Un autre cadran se trouvant dans la cour Descartes sur la façade plein nord, n’est éclairé par le soleil qu’à certaines heures de la journée (tôt le matin et tard le soir) et qu’à certaines époques de l’année. Y est inscrite la devise : Vix orimur et occidimus, « À peine paraissons-nous et nous disparaissons ».
Ces deux cadrans sont probablement l’œuvre du Père Alexandre Guy Pingré, prêtre, astronome et géographe de renom. Chanoine régulier, il rejoignit l’abbaye Sainte-Geneviève en 1753 où il fut nommé bibliothécaire et chancelier d’université.
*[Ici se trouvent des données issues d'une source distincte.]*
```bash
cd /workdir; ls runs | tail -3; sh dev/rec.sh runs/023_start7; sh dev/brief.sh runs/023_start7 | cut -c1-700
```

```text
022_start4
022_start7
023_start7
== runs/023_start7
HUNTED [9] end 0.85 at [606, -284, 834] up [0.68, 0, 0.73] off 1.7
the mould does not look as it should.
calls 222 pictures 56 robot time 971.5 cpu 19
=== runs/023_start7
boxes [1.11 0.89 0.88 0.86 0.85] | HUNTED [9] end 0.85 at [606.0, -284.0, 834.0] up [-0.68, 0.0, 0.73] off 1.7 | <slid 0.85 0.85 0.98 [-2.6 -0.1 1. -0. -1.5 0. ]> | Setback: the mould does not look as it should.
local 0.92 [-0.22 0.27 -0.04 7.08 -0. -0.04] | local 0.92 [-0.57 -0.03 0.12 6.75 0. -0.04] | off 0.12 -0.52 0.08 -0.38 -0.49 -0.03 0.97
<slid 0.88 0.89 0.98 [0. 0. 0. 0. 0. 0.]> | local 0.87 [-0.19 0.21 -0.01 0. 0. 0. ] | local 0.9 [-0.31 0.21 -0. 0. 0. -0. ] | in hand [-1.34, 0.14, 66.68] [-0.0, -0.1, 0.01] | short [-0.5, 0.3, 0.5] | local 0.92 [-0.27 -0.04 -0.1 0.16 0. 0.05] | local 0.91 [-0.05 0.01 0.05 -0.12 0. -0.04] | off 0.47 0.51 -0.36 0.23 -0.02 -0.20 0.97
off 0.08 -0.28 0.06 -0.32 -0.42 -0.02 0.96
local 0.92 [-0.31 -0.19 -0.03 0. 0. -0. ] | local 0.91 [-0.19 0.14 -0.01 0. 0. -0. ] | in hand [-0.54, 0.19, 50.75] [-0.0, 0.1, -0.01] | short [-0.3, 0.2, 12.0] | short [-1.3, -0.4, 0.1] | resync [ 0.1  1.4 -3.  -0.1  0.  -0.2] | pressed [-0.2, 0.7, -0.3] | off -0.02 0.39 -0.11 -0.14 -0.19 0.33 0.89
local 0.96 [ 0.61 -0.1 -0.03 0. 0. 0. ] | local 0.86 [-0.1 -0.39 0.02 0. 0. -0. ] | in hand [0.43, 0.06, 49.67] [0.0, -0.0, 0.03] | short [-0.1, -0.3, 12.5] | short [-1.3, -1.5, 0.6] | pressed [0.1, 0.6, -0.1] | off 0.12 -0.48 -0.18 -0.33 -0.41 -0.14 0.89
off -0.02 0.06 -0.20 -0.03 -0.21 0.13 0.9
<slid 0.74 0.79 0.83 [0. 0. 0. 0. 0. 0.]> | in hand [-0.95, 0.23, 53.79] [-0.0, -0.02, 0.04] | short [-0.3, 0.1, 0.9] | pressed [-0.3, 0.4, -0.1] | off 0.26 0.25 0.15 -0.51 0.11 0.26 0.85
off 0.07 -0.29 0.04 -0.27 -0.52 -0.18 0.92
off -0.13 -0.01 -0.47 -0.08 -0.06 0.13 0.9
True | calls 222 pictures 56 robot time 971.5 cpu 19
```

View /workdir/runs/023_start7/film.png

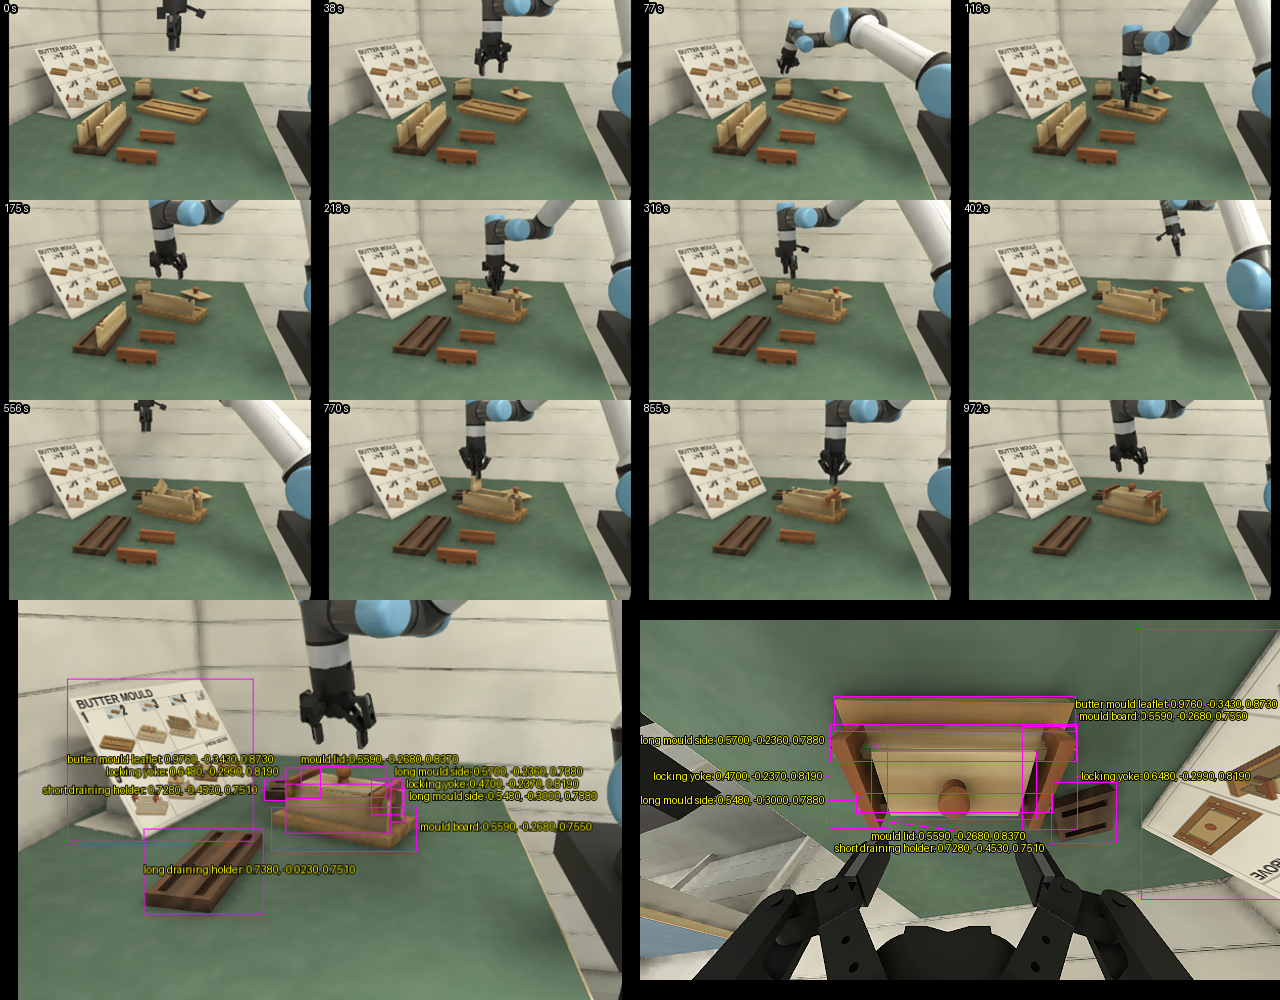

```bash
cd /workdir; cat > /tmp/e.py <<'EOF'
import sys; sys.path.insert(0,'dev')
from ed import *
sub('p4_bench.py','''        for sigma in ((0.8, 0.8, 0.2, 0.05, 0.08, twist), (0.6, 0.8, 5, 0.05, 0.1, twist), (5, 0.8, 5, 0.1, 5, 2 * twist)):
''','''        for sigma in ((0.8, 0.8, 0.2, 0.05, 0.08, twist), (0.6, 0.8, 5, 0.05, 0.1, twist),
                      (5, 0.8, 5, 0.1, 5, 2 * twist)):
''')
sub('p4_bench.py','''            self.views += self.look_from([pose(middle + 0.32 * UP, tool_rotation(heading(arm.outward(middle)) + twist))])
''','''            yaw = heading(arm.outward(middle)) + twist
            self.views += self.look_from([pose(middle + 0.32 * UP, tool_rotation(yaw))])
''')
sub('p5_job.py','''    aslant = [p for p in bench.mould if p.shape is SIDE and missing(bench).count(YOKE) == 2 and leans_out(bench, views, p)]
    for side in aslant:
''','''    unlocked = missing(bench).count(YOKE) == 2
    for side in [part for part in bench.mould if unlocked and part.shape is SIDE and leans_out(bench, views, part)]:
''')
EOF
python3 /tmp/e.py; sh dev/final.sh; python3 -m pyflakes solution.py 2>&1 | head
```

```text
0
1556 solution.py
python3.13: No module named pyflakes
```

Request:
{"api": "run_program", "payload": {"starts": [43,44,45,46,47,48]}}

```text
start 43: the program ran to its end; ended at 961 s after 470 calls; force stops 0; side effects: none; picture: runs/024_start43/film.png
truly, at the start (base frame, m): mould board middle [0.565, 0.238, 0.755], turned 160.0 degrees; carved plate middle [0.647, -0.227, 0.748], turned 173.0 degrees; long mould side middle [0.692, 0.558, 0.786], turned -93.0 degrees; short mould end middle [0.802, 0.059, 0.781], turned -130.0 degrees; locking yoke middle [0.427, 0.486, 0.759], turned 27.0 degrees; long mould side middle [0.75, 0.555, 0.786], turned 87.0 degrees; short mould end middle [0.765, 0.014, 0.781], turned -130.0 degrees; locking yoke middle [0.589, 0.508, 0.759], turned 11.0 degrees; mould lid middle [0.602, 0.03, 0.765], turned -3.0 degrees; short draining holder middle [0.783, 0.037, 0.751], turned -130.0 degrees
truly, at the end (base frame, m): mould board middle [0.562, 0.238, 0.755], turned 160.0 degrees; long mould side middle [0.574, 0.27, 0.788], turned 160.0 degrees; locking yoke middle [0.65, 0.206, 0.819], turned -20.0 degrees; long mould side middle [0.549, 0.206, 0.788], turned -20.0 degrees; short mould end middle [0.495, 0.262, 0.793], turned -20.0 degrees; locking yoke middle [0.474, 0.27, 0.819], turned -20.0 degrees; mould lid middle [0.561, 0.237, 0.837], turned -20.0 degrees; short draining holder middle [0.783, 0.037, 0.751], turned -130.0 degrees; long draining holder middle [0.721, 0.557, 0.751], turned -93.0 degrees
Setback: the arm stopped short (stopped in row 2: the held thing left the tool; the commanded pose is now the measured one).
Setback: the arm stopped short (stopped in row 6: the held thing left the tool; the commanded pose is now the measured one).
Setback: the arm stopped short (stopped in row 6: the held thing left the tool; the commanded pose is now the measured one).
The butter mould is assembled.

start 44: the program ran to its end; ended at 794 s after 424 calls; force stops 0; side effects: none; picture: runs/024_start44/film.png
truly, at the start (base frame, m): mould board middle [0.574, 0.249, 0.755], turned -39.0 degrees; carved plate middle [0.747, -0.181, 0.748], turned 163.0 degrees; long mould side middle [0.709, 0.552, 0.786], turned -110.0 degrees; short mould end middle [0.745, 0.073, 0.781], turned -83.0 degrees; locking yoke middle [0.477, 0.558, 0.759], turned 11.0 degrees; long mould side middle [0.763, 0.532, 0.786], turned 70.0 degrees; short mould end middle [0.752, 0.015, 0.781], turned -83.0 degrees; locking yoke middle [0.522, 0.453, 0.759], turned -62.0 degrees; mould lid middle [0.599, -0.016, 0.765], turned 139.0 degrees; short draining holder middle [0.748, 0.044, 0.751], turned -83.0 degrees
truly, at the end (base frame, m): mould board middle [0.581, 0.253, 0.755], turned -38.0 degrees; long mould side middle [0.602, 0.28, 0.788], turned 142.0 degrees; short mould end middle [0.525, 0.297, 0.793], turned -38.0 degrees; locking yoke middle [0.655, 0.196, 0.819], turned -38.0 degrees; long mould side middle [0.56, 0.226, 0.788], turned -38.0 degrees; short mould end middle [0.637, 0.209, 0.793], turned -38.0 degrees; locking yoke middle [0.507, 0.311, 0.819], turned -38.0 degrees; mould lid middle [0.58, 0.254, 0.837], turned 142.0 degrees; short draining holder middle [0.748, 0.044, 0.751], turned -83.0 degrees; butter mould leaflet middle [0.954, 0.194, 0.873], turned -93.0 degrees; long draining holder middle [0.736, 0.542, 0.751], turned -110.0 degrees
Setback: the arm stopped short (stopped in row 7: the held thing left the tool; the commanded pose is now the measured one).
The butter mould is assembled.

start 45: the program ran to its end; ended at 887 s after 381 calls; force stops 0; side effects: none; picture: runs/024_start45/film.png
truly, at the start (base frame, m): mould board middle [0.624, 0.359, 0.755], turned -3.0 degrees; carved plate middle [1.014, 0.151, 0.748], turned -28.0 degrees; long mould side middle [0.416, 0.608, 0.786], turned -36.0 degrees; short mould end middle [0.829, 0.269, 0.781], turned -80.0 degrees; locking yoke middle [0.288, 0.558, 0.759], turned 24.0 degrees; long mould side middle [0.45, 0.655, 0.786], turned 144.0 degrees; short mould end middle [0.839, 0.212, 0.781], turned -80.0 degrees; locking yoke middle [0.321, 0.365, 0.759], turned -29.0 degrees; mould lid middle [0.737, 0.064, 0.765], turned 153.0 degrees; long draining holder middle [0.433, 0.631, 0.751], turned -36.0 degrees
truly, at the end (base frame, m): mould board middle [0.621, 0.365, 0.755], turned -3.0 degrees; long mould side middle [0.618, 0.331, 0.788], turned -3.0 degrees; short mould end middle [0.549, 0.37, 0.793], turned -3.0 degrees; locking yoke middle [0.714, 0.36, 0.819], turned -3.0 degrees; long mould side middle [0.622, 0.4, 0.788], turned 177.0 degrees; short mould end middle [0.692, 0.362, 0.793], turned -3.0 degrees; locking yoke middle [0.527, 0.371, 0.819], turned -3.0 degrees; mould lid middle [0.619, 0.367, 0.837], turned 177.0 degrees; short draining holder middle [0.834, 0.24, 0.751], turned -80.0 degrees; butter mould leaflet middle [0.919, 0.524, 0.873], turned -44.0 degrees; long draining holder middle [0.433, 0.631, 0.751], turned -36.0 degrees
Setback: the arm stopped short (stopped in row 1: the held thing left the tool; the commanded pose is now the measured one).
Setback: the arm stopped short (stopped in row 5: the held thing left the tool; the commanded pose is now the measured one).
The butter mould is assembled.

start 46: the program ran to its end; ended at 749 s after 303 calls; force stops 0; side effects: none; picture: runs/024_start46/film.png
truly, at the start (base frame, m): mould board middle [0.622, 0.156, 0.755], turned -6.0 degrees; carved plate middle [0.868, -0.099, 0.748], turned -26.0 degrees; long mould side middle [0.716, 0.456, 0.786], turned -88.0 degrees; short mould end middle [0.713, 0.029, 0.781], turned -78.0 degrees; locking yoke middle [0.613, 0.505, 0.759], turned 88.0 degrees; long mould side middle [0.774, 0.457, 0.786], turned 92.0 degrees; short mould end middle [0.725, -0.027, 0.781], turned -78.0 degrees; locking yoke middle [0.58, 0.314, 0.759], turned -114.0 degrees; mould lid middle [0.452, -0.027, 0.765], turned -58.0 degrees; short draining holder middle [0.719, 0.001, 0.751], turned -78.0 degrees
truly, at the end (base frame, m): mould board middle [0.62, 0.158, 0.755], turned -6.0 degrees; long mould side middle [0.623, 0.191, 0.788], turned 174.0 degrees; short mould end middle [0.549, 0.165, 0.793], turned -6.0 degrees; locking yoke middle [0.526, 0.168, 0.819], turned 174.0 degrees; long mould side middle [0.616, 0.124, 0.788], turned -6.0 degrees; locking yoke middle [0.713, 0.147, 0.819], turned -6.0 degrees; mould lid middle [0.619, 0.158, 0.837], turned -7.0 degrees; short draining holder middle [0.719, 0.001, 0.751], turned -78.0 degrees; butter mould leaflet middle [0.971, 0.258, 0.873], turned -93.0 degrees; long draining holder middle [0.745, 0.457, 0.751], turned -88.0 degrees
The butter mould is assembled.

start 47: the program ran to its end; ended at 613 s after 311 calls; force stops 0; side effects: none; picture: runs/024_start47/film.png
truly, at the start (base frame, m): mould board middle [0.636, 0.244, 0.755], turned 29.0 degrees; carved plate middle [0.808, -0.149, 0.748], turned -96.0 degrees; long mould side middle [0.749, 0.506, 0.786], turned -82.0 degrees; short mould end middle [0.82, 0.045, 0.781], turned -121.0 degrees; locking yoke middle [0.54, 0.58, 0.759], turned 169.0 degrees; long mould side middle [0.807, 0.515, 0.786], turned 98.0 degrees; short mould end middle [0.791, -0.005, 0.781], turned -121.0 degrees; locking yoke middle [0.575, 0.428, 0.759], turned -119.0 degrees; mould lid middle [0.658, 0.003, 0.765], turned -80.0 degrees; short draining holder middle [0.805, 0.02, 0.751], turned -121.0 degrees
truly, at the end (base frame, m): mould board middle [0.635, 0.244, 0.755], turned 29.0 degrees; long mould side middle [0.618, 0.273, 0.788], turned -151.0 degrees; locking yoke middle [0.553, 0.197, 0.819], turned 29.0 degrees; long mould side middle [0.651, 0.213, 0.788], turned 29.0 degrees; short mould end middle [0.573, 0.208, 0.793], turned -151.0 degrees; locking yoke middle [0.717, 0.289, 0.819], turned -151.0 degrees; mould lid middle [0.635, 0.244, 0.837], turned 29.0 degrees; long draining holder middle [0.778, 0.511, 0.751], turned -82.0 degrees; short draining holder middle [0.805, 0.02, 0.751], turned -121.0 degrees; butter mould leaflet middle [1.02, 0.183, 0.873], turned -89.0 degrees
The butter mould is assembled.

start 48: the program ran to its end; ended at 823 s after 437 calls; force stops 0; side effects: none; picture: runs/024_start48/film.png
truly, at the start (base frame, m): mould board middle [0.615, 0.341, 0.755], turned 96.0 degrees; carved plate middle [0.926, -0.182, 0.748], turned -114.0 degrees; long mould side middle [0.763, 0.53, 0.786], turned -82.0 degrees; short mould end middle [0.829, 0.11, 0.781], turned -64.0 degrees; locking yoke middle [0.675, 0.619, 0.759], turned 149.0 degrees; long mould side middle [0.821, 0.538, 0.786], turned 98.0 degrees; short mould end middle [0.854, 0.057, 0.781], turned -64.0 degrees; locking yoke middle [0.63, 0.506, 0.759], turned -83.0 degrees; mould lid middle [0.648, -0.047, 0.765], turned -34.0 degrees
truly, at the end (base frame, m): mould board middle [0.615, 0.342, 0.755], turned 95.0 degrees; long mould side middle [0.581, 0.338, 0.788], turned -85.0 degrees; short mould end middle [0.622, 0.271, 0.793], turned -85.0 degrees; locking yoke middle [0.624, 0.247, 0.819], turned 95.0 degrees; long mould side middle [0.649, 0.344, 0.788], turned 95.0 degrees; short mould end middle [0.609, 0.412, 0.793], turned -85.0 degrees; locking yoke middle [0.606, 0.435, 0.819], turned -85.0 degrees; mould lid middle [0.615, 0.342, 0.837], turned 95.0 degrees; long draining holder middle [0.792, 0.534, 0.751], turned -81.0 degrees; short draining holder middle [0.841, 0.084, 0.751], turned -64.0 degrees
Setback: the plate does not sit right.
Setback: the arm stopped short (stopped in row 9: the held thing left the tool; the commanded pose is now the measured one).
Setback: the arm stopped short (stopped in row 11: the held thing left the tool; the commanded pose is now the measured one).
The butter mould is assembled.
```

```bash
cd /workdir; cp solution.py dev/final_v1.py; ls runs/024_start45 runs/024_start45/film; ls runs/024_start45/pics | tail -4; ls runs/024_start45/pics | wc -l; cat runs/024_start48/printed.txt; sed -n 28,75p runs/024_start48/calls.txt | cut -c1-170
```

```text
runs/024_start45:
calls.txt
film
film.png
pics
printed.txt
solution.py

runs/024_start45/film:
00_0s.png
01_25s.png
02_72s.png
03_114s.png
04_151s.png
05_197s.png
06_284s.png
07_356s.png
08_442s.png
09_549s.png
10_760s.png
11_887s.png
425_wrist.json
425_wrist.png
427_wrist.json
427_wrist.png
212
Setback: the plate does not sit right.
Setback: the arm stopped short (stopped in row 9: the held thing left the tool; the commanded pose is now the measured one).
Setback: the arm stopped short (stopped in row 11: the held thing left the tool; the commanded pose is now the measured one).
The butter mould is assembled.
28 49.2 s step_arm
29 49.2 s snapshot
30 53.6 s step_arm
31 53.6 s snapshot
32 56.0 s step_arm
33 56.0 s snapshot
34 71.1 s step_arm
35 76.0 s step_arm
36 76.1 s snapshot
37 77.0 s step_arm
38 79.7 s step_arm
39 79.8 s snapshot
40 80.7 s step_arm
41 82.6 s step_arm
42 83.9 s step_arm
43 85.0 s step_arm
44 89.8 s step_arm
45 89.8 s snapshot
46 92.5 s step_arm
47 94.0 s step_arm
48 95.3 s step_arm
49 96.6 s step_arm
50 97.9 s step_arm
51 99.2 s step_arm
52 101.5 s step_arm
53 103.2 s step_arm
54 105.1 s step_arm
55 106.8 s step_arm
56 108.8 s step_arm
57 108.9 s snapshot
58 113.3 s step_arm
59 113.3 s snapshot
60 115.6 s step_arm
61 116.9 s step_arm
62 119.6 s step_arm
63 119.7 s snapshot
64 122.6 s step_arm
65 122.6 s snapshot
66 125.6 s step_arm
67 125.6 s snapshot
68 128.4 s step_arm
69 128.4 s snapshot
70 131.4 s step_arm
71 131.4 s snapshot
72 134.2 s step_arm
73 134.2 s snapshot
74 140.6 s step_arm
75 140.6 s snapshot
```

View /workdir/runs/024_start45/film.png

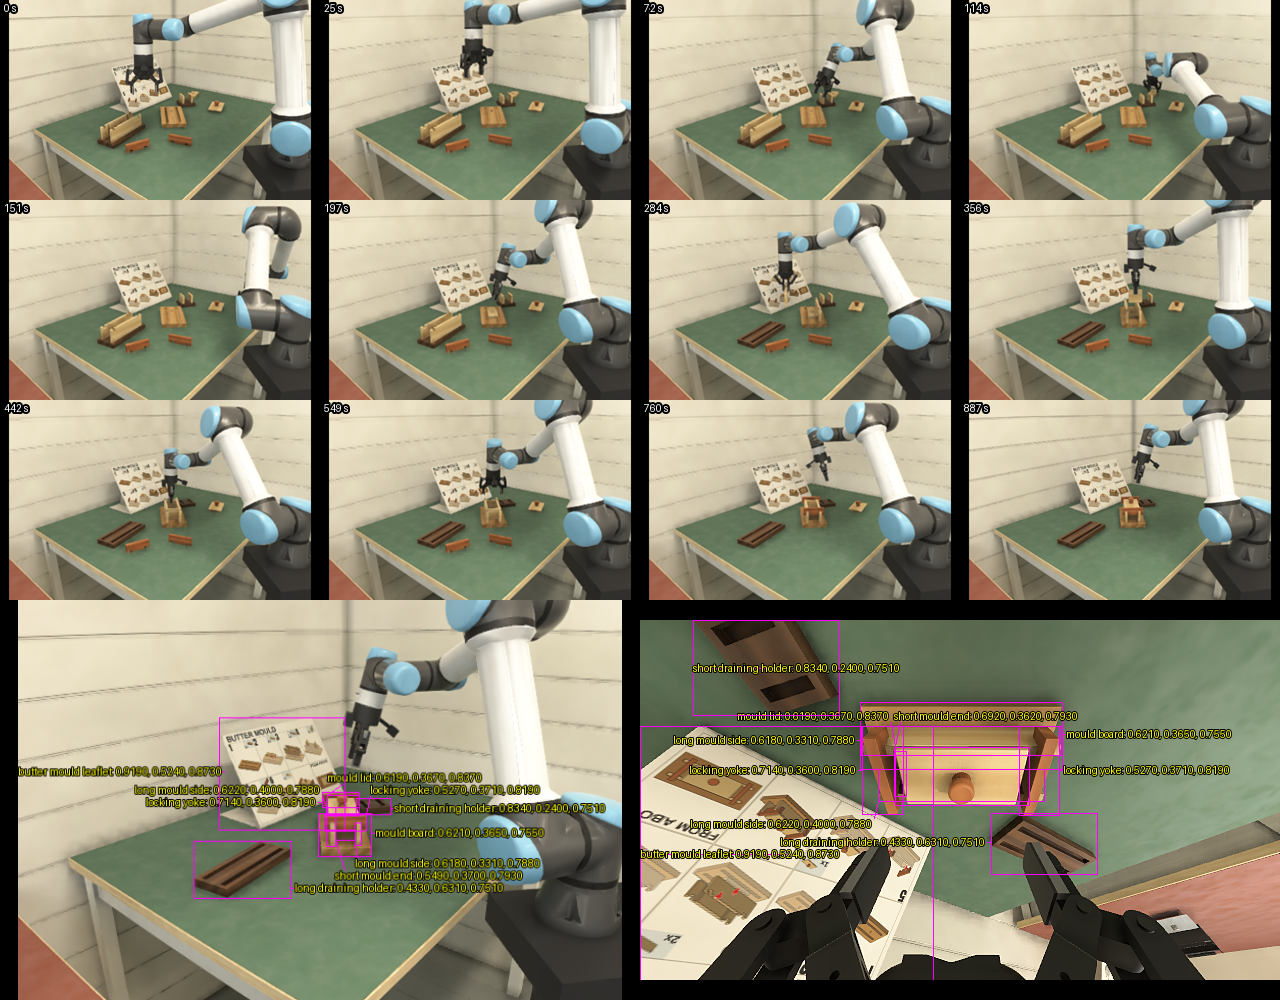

On lui construisit même un petit observatoire dans l’abbaye. Membre de l’académie des Sciences, on le chargea de plusieurs voyages d’études, ainsi une expédition à l’île Rodrigues (archipel des Mascareignes) pour observer le transit astronomique de Vénus. Il reprit les calculs de l’ouvrage L’art de calculer les dates sur les éclipses des dix-huit premiers de l’ère chrétienne et les étendit jusqu’à mille ans avant Jésus-Christ.
Retour à l’ancien point central de l’abbaye, le vestibule au centre de la croix qui sépare les trois cours et le cloître. C’est là que le Père Claude-Paul de Creil édifia les plans, entre 1672 et 1676, de son chef-d’œuvre, le somptueux escalier des Prophètes.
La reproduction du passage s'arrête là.